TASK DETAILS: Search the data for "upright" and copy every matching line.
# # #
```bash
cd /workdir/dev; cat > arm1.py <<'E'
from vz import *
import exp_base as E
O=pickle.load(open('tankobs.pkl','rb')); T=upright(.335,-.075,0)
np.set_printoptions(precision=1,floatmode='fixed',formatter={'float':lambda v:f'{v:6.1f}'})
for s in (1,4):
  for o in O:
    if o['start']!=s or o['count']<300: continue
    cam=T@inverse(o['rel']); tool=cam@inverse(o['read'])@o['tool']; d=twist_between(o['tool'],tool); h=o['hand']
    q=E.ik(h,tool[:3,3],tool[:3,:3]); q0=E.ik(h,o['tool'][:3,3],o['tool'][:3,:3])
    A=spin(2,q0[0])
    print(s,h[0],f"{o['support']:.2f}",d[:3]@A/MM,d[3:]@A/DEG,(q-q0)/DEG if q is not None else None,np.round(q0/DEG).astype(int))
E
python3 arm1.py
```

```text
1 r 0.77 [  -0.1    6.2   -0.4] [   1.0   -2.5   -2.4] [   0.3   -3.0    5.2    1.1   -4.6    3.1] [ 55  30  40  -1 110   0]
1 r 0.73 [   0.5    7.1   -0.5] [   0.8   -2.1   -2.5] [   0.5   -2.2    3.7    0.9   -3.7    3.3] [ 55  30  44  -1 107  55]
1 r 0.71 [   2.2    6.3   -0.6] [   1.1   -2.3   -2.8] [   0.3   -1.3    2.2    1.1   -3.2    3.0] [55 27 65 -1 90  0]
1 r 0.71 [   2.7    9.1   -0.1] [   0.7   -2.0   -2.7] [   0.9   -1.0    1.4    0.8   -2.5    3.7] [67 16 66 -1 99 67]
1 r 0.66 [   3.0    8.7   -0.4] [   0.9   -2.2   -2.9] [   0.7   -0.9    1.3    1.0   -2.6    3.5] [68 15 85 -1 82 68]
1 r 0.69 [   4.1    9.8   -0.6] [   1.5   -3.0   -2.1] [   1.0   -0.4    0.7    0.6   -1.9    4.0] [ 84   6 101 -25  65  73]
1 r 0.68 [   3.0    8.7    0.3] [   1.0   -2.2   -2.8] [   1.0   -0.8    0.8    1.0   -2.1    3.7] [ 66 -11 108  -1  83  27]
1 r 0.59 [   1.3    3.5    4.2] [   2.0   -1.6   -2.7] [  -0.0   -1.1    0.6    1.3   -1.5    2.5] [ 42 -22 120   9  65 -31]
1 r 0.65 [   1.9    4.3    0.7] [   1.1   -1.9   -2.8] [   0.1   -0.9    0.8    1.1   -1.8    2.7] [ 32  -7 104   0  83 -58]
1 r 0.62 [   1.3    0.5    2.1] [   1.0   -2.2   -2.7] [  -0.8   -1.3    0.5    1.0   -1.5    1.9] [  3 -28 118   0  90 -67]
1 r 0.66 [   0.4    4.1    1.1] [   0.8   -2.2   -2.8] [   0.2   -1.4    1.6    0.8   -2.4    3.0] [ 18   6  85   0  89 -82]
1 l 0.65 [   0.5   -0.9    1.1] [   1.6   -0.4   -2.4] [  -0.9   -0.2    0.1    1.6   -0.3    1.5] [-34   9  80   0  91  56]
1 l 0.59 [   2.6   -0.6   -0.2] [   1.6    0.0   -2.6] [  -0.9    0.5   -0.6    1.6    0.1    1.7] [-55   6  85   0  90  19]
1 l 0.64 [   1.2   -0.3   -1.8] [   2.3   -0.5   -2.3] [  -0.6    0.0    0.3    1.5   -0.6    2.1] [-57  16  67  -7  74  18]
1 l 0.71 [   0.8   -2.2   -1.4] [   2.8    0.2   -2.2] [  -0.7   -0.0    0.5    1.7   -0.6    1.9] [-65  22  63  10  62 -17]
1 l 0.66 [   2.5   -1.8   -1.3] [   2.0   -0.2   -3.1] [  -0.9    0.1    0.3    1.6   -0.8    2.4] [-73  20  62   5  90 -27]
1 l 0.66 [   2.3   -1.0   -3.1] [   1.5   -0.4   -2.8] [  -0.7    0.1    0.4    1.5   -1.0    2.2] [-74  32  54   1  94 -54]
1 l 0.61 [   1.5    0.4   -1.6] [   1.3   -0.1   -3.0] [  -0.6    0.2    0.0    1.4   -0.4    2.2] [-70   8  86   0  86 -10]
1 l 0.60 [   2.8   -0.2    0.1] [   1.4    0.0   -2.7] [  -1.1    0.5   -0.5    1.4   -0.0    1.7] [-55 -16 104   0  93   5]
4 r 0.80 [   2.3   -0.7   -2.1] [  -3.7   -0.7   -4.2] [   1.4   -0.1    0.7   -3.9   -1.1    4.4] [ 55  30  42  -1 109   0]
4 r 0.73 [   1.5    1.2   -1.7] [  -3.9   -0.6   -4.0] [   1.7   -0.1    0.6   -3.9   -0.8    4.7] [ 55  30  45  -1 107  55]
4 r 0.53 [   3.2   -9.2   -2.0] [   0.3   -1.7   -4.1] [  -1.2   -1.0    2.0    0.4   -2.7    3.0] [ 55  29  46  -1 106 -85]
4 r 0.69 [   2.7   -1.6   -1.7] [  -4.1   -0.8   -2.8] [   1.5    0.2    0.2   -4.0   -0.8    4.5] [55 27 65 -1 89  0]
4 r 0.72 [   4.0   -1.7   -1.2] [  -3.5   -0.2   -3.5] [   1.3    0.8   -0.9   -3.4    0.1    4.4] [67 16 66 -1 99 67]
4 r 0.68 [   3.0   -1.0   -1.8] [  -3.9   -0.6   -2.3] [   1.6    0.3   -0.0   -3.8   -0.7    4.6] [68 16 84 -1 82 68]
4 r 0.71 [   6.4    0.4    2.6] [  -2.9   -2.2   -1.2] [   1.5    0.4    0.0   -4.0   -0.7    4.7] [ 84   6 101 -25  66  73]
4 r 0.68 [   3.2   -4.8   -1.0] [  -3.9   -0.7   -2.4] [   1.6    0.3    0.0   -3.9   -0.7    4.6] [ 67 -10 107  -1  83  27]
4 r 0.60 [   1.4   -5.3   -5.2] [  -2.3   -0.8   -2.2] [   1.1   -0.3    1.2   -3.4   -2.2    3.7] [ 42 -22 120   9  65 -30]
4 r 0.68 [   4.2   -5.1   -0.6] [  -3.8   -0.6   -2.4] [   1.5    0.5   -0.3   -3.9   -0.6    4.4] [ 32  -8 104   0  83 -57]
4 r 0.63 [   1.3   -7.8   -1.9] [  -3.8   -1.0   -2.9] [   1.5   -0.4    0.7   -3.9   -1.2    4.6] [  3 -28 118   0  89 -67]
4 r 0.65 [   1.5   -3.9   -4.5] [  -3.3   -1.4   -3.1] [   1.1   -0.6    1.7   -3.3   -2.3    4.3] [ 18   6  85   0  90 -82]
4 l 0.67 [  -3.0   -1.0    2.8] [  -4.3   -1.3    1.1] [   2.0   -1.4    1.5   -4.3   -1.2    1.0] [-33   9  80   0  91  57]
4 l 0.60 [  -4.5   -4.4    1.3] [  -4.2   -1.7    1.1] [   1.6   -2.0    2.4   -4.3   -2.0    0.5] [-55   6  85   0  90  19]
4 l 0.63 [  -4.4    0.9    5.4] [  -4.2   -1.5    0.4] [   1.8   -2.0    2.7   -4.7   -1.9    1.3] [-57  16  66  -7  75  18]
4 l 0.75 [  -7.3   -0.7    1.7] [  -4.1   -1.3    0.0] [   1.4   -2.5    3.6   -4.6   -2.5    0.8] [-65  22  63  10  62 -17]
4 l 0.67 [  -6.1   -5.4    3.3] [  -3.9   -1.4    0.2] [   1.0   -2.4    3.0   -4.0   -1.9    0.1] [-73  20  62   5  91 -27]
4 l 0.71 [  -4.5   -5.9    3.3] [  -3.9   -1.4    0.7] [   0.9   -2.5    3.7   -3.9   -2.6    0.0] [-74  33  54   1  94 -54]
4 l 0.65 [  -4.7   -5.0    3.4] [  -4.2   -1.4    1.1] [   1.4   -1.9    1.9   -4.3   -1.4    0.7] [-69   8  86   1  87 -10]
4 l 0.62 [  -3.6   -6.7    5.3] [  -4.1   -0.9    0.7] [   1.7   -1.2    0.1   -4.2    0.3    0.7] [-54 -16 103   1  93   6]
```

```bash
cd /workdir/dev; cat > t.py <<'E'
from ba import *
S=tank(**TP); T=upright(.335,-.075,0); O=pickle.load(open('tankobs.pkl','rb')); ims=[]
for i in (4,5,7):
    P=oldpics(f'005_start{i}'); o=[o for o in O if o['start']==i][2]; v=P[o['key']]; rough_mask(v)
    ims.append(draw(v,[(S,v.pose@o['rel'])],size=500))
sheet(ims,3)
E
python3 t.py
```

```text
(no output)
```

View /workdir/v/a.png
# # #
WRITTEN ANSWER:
O=pickle.load(open('tankobs.pkl','rb')); T=upright(.335,-.075,0)
S=tank(**TP); T=upright(.335,-.075,0); O=pickle.load(open('tankobs.pkl','rb')); ims=[]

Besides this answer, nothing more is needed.